Remember that there are a lot of trapped longs, and they will sell every bounce that comes.
Also as there are a lot of people who are not long anymore and they still remember that buying the dip is what has been working for over a decade. These people will need to be taught and reinforced new lessons, but until they learn them these face ripping rallies will suck them in.
The largest up moves come in bear markets, the single largest up moves have all happened in bear markets, simply because it moves so quickly that shorts have to cover faster and most participants are in cash waiting to go long.
The buy the dip crowd will be punished and we will likely be in a sideways trading range with a downward drift for the foreseeable future.
Bear Volatile is one of the hardest markets to trade as the moves are so fast and travel so far it’s quite difficult to size positions quickly, and mistakes are more easily made.

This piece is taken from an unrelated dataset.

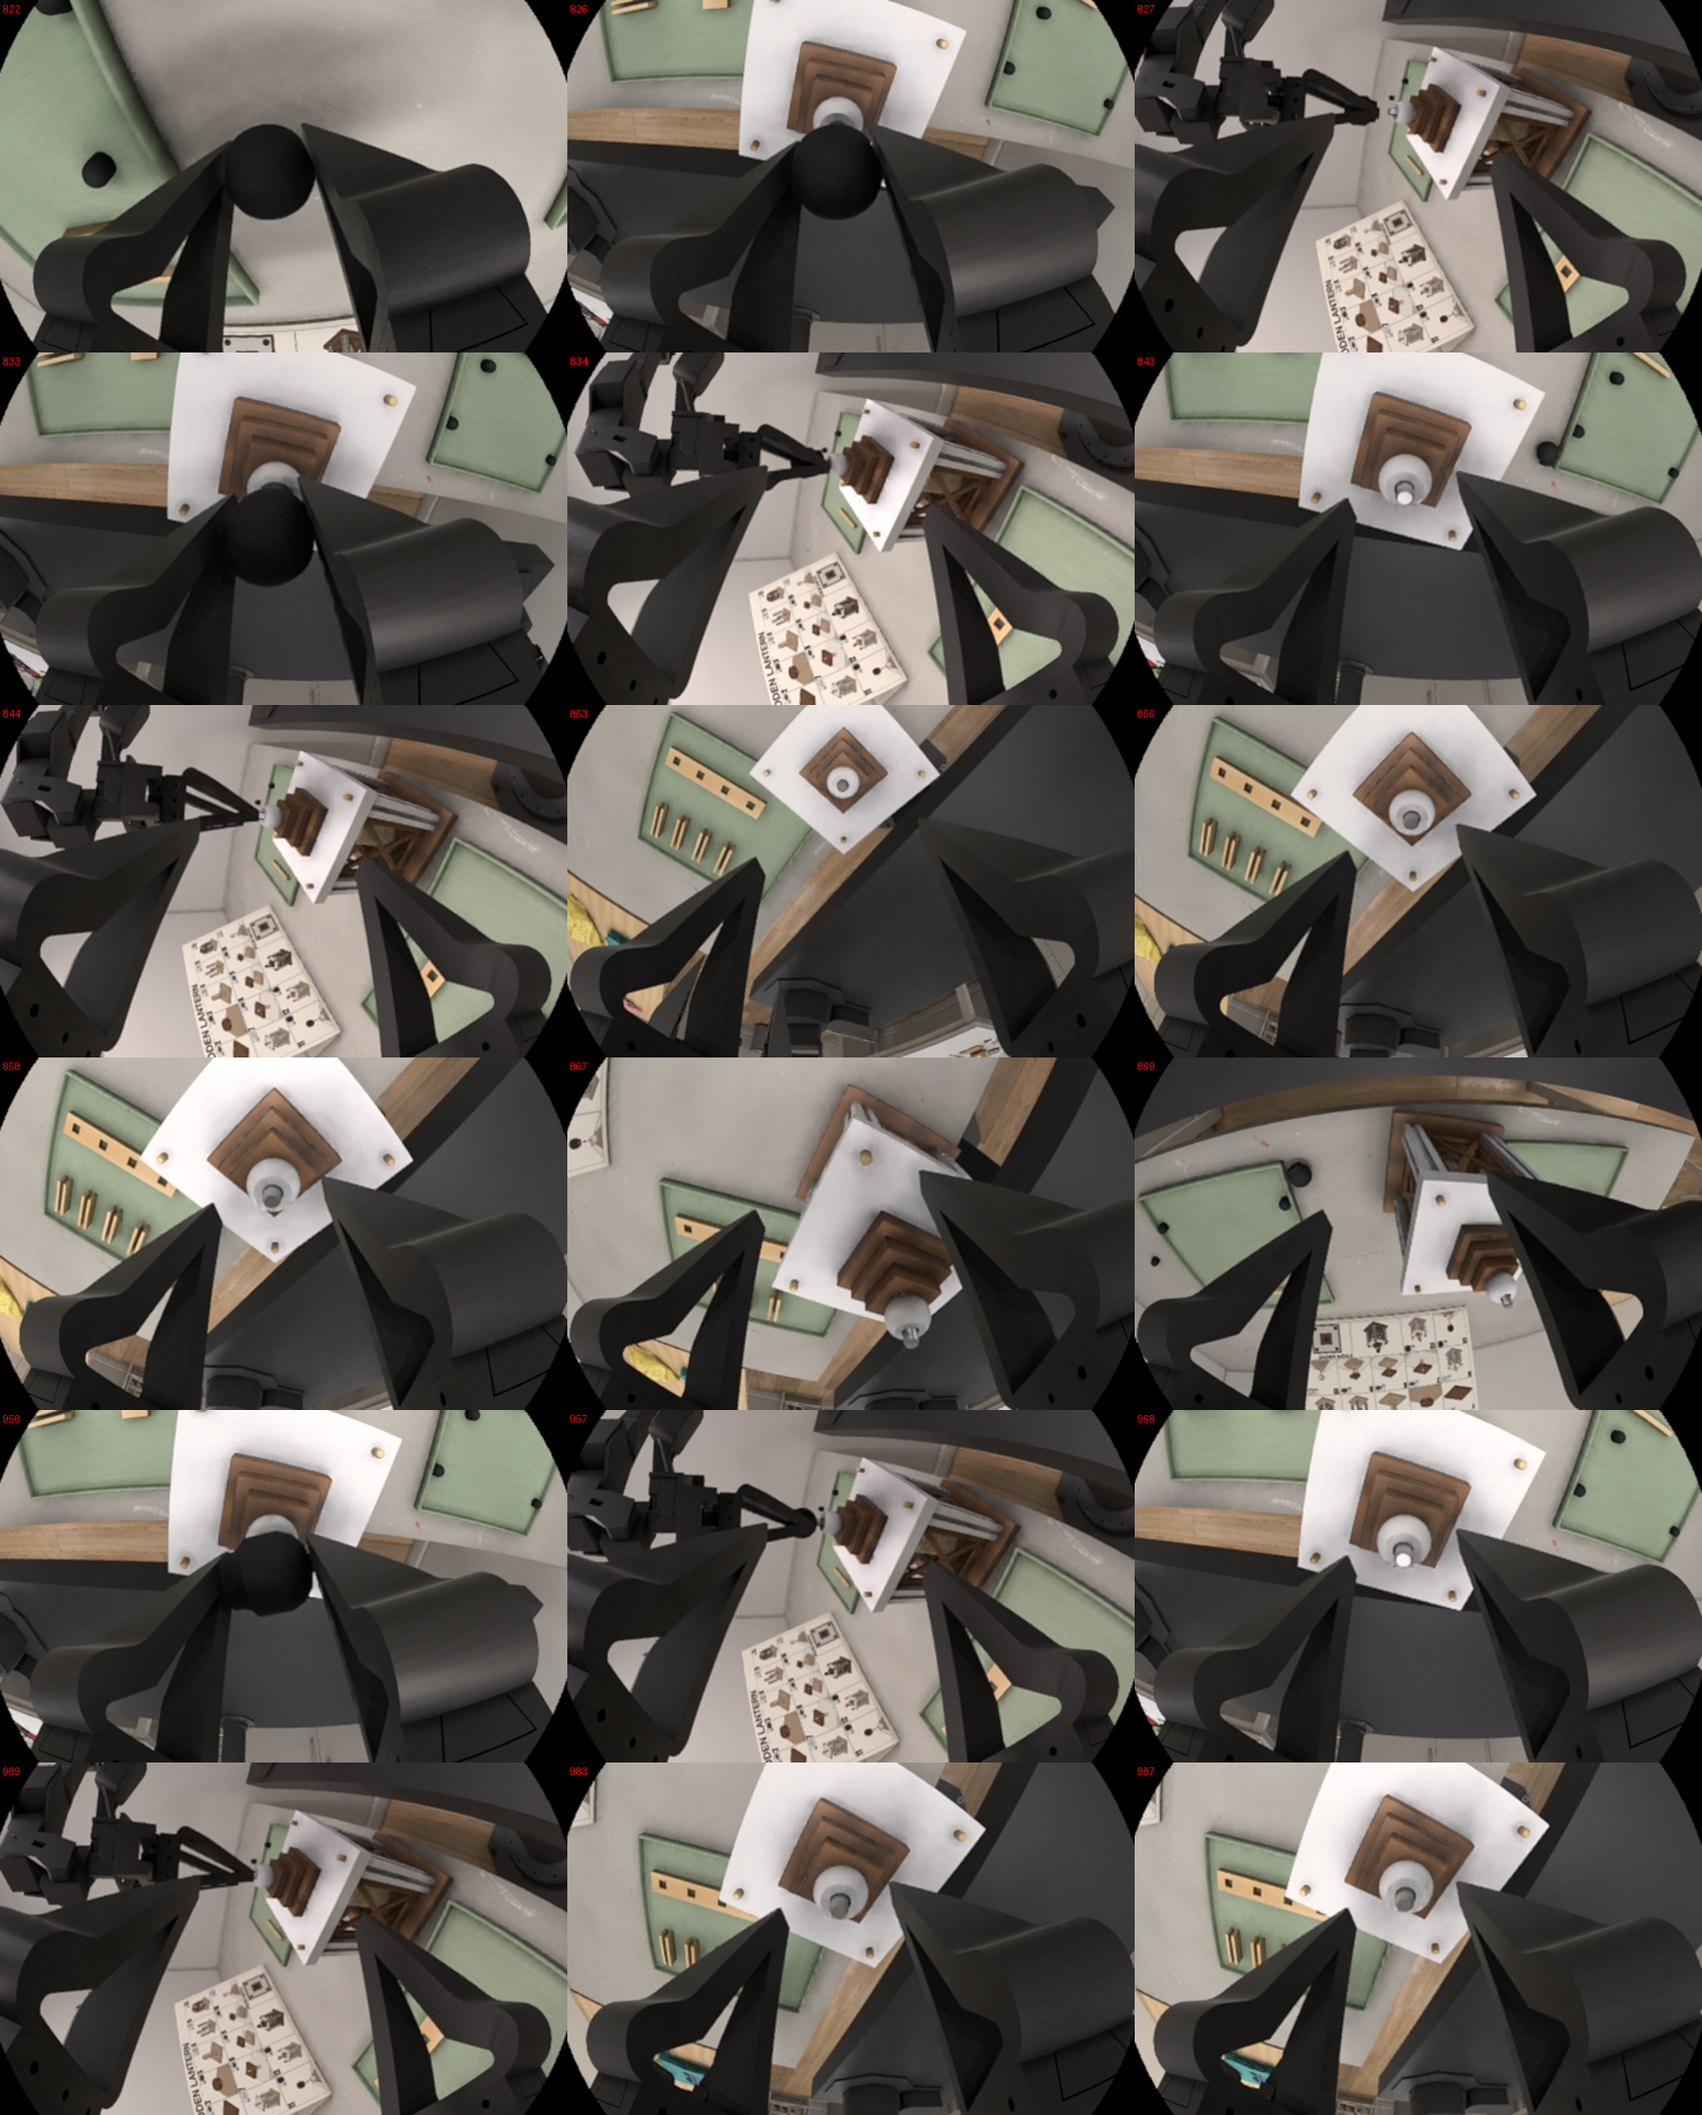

Much like market tops, a bear volatile regime is required to put in a long term bottom, it can take days, weeks, months or years for those bottoms to be formed, but it is a requirement.
What Held Up Well
In my Quantitative Earnings Strategy we do have 2/11 sectors that did not get completely demolished.
Using quantitative techniques to score the different sectors, despite the carnage Tech $XLK remained fairly neutral while Healthcare $XLV remained more bullish.
We might have a lucrative and very interesting earnings season this quarter despite the carnage elsewhere, if you know where to look.
Earnings always brings the gamblers out who think they know what a company is going to report. Rather than trying to guess how a stock will react to news, with the QE System we don’t care what every big stock is going to report and then try to guess the reaction. We filter out all the stocks that we don’t have a quantifiable edge with and focus on the sectors and tickers that we do.